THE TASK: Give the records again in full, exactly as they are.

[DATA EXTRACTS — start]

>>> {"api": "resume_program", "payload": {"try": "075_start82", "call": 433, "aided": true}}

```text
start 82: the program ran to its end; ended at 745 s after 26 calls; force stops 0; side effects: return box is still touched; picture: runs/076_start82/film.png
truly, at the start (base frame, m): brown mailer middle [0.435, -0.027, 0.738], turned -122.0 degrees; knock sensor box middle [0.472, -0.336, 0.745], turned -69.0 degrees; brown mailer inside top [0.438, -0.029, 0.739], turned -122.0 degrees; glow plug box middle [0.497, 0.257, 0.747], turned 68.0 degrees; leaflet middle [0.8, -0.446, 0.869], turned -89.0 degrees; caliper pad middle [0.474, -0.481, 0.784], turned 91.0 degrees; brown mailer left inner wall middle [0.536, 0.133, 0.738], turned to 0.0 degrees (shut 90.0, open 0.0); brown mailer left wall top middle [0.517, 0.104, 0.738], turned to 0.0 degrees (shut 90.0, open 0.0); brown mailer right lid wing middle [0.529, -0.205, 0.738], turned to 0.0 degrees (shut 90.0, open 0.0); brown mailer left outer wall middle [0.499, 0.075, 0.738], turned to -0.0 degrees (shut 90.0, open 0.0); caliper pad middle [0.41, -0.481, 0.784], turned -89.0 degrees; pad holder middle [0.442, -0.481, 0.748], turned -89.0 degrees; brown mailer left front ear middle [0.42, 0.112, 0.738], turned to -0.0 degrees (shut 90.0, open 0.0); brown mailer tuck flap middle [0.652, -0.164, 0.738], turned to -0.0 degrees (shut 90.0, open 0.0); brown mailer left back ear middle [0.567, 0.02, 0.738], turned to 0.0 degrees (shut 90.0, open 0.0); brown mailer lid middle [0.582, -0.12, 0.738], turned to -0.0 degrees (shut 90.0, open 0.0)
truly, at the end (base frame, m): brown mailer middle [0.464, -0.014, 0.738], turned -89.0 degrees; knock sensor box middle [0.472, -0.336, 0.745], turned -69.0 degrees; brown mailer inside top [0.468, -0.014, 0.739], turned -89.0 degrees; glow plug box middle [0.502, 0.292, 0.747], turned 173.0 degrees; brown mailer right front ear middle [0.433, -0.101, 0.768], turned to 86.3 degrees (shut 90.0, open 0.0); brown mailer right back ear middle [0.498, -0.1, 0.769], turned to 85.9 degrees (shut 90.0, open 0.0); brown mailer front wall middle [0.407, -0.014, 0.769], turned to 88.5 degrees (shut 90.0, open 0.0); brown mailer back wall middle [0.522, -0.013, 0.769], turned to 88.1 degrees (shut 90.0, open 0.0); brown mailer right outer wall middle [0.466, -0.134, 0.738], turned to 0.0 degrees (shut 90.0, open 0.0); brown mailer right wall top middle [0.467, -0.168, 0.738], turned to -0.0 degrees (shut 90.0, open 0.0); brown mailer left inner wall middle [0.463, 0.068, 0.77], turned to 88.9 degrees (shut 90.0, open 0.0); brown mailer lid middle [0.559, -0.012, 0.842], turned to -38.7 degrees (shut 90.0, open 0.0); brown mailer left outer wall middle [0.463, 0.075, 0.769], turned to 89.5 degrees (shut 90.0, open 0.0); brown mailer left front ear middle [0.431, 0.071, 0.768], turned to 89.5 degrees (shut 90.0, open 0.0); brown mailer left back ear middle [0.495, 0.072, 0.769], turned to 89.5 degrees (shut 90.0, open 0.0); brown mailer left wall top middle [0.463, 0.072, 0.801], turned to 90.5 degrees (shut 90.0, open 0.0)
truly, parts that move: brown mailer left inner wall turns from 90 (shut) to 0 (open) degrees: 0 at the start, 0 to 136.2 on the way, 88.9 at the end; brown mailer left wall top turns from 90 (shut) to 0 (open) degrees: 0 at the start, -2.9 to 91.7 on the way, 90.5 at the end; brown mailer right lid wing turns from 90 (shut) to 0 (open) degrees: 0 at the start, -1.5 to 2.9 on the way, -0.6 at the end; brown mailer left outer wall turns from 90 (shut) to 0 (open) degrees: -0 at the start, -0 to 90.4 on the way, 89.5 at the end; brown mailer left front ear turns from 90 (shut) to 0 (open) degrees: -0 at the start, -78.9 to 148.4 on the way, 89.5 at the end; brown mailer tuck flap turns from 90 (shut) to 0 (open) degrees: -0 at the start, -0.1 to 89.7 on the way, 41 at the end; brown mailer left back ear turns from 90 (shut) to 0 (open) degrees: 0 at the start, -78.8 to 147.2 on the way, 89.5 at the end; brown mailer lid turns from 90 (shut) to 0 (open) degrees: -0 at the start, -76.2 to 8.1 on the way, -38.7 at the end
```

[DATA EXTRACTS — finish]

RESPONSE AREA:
>>> {"api": "resume_program", "payload": {"try": "075_start82", "call": 433, "aided": true}}

```text
start 82: the program ran to its end; ended at 745 s after 26 calls; force stops 0; side effects: return box is still touched; picture: runs/076_start82/film.png
truly, at the start (base frame, m): brown mailer middle [0.435, -0.027, 0.738], turned -122.0 degrees; knock sensor box middle [0.472, -0.336, 0.745], turned -69.0 degrees; brown mailer inside top [0.438, -0.029, 0.739], turned -122.0 degrees; glow plug box middle [0.497, 0.257, 0.747], turned 68.0 degrees; leaflet middle [0.8, -0.446, 0.869], turned -89.0 degrees; caliper pad middle [0.474, -0.481, 0.784], turned 91.0 degrees; brown mailer left inner wall middle [0.536, 0.133, 0.738], turned to 0.0 degrees (shut 90.0, open 0.0); brown mailer left wall top middle [0.517, 0.104, 0.738], turned to 0.0 degrees (shut 90.0, open 0.0); brown mailer right lid wing middle [0.529, -0.205, 0.738], turned to 0.0 degrees (shut 90.0, open 0.0); brown mailer left outer wall middle [0.499, 0.075, 0.738], turned to -0.0 degrees (shut 90.0, open 0.0); caliper pad middle [0.41, -0.481, 0.784], turned -89.0 degrees; pad holder middle [0.442, -0.481, 0.748], turned -89.0 degrees; brown mailer left front ear middle [0.42, 0.112, 0.738], turned to -0.0 degrees (shut 90.0, open 0.0); brown mailer tuck flap middle [0.652, -0.164, 0.738], turned to -0.0 degrees (shut 90.0, open 0.0); brown mailer left back ear middle [0.567, 0.02, 0.738], turned to 0.0 degrees (shut 90.0, open 0.0); brown mailer lid middle [0.582, -0.12, 0.738], turned to -0.0 degrees (shut 90.0, open 0.0)
truly, at the end (base frame, m): brown mailer middle [0.464, -0.014, 0.738], turned -89.0 degrees; knock sensor box middle [0.472, -0.336, 0.745], turned -69.0 degrees; brown mailer inside top [0.468, -0.014, 0.739], turned -89.0 degrees; glow plug box middle [0.502, 0.292, 0.747], turned 173.0 degrees; brown mailer right front ear middle [0.433, -0.101, 0.768], turned to 86.3 degrees (shut 90.0, open 0.0); brown mailer right back ear middle [0.498, -0.1, 0.769], turned to 85.9 degrees (shut 90.0, open 0.0); brown mailer front wall middle [0.407, -0.014, 0.769], turned to 88.5 degrees (shut 90.0, open 0.0); brown mailer back wall middle [0.522, -0.013, 0.769], turned to 88.1 degrees (shut 90.0, open 0.0); brown mailer right outer wall middle [0.466, -0.134, 0.738], turned to 0.0 degrees (shut 90.0, open 0.0); brown mailer right wall top middle [0.467, -0.168, 0.738], turned to -0.0 degrees (shut 90.0, open 0.0); brown mailer left inner wall middle [0.463, 0.068, 0.77], turned to 88.9 degrees (shut 90.0, open 0.0); brown mailer lid middle [0.559, -0.012, 0.842], turned to -38.7 degrees (shut 90.0, open 0.0); brown mailer left outer wall middle [0.463, 0.075, 0.769], turned to 89.5 degrees (shut 90.0, open 0.0); brown mailer left front ear middle [0.431, 0.071, 0.768], turned to 89.5 degrees (shut 90.0, open 0.0); brown mailer left back ear middle [0.495, 0.072, 0.769], turned to 89.5 degrees (shut 90.0, open 0.0); brown mailer left wall top middle [0.463, 0.072, 0.801], turned to 90.5 degrees (shut 90.0, open 0.0)
truly, parts that move: brown mailer left inner wall turns from 90 (shut) to 0 (open) degrees: 0 at the start, 0 to 136.2 on the way, 88.9 at the end; brown mailer left wall top turns from 90 (shut) to 0 (open) degrees: 0 at the start, -2.9 to 91.7 on the way, 90.5 at the end; brown mailer right lid wing turns from 90 (shut) to 0 (open) degrees: 0 at the start, -1.5 to 2.9 on the way, -0.6 at the end; brown mailer left outer wall turns from 90 (shut) to 0 (open) degrees: -0 at the start, -0 to 90.4 on the way, 89.5 at the end; brown mailer left front ear turns from 90 (shut) to 0 (open) degrees: -0 at the start, -78.9 to 148.4 on the way, 89.5 at the end; brown mailer tuck flap turns from 90 (shut) to 0 (open) degrees: -0 at the start, -0.1 to 89.7 on the way, 41 at the end; brown mailer left back ear turns from 90 (shut) to 0 (open) degrees: 0 at the start, -78.8 to 147.2 on the way, 89.5 at the end; brown mailer lid turns from 90 (shut) to 0 (open) degrees: -0 at the start, -76.2 to 8.1 on the way, -38.7 at the end
```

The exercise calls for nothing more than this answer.